Zwei Gehirne von Sus (Porcula) salvanius werden erstmalig beschrieben, durch Maße gekennzeichnet und mit vorher beschriebenen Gehirnen anderer Vertreter der Suidae verglichen. Aus der Hirngewichts-Körpergewichts-Beziehung ergibt sich für Sus (Porcula) salvanius ein ähnliches Cerebralisationsniveau wie für Potamochoerus porcus, Phacochoerus aethiopicus und Babirussa babyrussa. Sus scrofa hat körpergrößenunabhängig ein größeres, Hylochoerus meinertzhageni ein kleineres Gehirn.

Die Endhirnhemisphären der Zwergwildschweine zeigen in Form, Ausdehnung und Furchenmuster einige Charakteristika, welche ein primitives Gehirn kennzeichnen könnten. Allometrische Vergleiche verschiedener Maße auf der Basis der Hirngröße zeigen jedoch, daß diese Merkmale durch die extrem geringe Körpergröße der Tiere bedingt sind.

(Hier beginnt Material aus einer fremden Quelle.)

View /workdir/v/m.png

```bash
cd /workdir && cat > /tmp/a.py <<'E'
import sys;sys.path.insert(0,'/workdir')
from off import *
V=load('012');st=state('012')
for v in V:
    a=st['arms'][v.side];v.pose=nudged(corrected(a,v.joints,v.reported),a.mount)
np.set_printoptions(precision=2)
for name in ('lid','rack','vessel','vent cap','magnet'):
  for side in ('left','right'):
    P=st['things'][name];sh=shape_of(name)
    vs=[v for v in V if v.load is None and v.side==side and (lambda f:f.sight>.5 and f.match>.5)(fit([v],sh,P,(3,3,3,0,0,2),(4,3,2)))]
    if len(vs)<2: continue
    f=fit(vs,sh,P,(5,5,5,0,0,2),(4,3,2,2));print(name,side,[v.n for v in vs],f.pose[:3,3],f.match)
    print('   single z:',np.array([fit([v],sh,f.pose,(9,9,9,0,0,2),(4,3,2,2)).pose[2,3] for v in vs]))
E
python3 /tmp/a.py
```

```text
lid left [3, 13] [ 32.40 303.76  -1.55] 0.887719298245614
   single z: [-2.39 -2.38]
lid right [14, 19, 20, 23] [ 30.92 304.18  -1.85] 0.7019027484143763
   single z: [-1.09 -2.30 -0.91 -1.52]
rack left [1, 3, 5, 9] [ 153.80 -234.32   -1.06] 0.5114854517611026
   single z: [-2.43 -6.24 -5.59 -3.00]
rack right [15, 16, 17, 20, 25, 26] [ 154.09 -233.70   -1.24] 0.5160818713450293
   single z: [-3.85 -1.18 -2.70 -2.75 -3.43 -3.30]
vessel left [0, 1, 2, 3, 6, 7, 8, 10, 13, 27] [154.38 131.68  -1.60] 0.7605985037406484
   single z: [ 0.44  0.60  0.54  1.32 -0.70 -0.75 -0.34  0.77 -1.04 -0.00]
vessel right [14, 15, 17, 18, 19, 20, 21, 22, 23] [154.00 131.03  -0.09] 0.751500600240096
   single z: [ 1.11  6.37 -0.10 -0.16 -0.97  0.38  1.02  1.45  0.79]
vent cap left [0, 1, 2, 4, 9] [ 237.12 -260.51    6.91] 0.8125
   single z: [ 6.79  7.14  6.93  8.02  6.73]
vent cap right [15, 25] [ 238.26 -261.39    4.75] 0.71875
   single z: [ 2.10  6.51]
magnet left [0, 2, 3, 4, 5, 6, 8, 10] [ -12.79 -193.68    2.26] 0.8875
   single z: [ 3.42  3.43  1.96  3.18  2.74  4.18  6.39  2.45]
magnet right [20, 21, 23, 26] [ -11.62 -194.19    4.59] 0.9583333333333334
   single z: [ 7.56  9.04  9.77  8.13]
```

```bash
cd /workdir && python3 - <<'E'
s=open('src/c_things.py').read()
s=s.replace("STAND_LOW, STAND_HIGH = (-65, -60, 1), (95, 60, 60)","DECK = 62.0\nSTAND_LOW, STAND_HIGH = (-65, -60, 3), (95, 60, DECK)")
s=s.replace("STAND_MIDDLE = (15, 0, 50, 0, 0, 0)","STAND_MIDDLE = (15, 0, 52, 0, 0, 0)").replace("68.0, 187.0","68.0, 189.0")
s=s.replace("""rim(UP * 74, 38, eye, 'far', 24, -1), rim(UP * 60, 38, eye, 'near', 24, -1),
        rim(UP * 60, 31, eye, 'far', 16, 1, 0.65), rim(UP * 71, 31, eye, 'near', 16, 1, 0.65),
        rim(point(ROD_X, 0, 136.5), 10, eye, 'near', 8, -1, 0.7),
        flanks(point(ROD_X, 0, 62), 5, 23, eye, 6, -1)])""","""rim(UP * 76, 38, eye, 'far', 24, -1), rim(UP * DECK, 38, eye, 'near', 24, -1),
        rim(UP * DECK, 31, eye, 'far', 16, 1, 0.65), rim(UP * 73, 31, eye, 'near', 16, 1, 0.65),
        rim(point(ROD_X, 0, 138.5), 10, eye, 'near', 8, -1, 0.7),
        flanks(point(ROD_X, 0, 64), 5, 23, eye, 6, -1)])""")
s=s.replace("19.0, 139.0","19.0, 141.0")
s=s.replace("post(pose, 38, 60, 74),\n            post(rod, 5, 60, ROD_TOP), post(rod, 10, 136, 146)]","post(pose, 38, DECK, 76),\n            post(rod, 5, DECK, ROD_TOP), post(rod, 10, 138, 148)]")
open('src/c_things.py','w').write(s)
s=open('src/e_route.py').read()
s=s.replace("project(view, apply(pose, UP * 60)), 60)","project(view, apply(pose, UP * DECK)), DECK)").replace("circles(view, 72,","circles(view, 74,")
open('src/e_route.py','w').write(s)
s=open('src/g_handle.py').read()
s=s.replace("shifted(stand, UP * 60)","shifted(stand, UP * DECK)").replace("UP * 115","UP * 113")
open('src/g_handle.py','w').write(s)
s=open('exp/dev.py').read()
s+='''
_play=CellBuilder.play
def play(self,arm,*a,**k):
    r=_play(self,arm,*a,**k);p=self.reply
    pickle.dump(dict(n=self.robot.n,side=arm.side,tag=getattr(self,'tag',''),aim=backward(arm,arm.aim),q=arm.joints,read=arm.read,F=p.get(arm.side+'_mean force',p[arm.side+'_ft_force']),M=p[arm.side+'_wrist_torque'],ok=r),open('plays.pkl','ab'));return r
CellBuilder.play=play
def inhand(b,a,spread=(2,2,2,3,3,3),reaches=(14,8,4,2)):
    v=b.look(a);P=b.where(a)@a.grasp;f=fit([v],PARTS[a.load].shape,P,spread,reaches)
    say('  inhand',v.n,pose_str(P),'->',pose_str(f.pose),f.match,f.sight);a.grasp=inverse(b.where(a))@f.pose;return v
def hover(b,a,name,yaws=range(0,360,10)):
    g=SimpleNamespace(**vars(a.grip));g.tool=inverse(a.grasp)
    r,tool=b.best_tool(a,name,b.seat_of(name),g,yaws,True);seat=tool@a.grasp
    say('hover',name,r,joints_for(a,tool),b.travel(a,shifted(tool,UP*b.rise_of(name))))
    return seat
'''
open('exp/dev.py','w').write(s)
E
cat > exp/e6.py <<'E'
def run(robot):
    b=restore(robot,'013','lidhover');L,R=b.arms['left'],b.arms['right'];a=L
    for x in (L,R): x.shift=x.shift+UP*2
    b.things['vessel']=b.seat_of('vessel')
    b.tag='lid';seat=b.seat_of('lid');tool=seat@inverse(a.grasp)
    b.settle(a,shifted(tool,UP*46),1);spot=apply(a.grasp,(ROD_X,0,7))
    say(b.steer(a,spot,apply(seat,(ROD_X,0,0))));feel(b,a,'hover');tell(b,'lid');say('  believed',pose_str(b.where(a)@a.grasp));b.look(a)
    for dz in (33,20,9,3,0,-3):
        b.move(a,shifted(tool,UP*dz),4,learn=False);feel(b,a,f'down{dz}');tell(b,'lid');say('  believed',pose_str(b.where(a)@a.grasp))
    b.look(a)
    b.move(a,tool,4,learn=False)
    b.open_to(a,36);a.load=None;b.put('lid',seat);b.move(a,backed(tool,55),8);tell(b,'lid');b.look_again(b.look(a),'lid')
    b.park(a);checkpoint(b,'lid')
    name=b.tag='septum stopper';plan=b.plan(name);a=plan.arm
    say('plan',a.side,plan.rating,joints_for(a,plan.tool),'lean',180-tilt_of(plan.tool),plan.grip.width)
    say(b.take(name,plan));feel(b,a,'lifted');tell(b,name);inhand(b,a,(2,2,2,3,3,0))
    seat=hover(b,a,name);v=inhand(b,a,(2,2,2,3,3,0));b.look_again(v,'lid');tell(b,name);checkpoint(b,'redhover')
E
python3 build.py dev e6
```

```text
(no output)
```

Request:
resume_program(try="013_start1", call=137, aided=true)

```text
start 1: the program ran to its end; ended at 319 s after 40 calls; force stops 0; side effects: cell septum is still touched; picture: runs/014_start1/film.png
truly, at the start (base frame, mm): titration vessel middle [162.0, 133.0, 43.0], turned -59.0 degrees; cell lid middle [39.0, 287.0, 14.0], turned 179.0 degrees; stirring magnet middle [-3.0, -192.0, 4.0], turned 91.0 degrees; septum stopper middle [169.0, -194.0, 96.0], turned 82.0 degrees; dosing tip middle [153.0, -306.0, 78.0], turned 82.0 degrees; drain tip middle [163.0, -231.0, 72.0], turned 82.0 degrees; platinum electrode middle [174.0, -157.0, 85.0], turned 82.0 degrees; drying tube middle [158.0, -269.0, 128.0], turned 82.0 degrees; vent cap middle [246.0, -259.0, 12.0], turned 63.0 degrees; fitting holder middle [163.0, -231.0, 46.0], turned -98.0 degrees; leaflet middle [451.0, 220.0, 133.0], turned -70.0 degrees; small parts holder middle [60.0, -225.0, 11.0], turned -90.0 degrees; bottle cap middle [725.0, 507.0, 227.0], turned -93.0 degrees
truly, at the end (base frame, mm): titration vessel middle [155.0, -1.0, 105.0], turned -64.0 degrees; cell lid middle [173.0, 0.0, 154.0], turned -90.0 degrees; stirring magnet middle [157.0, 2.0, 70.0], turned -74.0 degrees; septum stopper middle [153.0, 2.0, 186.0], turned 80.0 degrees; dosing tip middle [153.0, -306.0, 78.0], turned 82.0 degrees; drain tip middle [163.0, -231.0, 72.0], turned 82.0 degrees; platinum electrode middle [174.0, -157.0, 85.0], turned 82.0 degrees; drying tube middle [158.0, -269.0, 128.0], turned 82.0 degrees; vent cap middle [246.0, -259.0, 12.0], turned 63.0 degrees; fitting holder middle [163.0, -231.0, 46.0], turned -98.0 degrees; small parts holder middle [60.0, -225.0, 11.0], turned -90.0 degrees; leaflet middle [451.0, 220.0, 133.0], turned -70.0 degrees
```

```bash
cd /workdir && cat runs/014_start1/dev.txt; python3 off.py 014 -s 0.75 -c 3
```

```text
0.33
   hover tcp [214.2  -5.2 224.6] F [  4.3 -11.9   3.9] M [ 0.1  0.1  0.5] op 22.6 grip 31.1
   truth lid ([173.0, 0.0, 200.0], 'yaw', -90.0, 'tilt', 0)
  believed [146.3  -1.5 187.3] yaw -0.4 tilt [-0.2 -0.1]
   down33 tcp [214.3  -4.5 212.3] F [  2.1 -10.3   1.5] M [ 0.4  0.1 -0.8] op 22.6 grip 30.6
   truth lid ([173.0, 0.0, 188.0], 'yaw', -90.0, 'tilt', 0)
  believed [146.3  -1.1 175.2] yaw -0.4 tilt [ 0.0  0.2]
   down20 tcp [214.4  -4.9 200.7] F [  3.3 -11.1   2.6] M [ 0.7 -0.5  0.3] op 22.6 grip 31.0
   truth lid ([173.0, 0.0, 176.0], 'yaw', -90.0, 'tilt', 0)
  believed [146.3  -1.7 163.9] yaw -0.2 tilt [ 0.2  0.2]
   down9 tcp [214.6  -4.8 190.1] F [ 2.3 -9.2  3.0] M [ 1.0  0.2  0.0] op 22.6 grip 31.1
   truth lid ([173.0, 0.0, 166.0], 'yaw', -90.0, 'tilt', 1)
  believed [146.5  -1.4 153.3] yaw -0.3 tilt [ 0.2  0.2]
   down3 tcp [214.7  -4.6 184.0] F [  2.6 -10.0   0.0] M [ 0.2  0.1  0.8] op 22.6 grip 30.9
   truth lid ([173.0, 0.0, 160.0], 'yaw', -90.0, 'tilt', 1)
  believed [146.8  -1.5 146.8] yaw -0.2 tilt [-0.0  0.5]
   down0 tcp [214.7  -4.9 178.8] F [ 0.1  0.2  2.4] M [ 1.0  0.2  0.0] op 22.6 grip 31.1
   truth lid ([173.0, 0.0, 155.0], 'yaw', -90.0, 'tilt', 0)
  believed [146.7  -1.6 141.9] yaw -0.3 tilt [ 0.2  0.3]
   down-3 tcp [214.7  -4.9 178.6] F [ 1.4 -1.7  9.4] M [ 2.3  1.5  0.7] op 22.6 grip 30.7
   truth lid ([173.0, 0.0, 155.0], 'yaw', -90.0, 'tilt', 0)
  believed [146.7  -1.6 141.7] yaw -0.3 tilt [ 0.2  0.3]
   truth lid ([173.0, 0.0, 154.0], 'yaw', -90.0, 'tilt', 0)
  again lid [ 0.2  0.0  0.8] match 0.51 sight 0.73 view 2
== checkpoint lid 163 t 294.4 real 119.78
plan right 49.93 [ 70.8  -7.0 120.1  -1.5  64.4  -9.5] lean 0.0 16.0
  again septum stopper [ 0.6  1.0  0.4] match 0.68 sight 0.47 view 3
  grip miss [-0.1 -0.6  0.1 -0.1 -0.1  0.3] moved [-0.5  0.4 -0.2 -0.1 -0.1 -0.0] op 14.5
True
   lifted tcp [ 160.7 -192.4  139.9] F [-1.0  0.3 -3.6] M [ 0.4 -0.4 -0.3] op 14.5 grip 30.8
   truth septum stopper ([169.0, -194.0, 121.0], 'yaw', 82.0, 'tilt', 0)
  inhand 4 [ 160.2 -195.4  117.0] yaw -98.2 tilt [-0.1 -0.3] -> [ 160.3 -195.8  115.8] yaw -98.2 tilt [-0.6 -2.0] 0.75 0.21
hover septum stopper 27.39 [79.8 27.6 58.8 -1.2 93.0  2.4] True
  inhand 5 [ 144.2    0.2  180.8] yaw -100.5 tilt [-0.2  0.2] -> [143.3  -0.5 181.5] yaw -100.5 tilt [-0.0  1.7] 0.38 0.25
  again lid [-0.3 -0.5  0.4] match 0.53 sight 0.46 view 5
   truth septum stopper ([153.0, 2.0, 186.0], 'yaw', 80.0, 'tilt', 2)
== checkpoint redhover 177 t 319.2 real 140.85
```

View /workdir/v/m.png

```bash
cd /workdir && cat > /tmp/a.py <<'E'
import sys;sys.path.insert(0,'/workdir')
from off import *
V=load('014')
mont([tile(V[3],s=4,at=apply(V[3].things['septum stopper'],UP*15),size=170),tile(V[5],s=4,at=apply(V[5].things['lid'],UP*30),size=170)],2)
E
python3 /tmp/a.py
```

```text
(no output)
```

Zwergwildschweine haben ähnlich hoch entwickelte Gehirne wie einige andere rezente Vertreter der Familie Suidae.

Summary

On the brain of the Pigmy Hog, Sus (Porcula) salvanius Hodgson, 1847. A contribution on problems concerning comparative brain investigations in mammals of different body size

Two brains of Sus (Porcula) salvanius are described and compared in form, hemispheric fissuration pattern and some measurements with previously studied brains of other species of the family Suidae. The brain weight body weight relationship shows nearly the same medium level of encephalisation for the Pigmy Hog, Sus (Porcula) salvanius as for Potamochoerus porcus, Phacochoerus aethiopicus and Babirussa babyrussa. Sus scrofa, however, is characterised by a relatively large and Hylochoerus meinertzhageni by a relatively small brain size.

There are some characteristics found in Sus (Porcula) salvanius brains concerning form and fissuration pattern of the hemispheres. Especially from lateral there is a large piriform lobe visible and only a relatively low neocortical height. Furthermore, from a basal view nearly no “basal neocortex” is to be seen. The fissuration pattern is very simple and only main sulci are developed. The following fissures, typical for all other species of Suidae, are lacking in Sus (Porcula) salvanius brains: anterior ramus of Fissura cruciata, Fissura entolateralis, Fissura ectolateralis and Fissura suprasylvia anterior.

All these morphological characteristics could be valued as typical for a rather primitive mammalian brain, but they are explainable through the extremely small body and brain size. The Pigmy Hog has all together a well developed brain at a comparable encephalisation level as the other recent species of the family Suidae.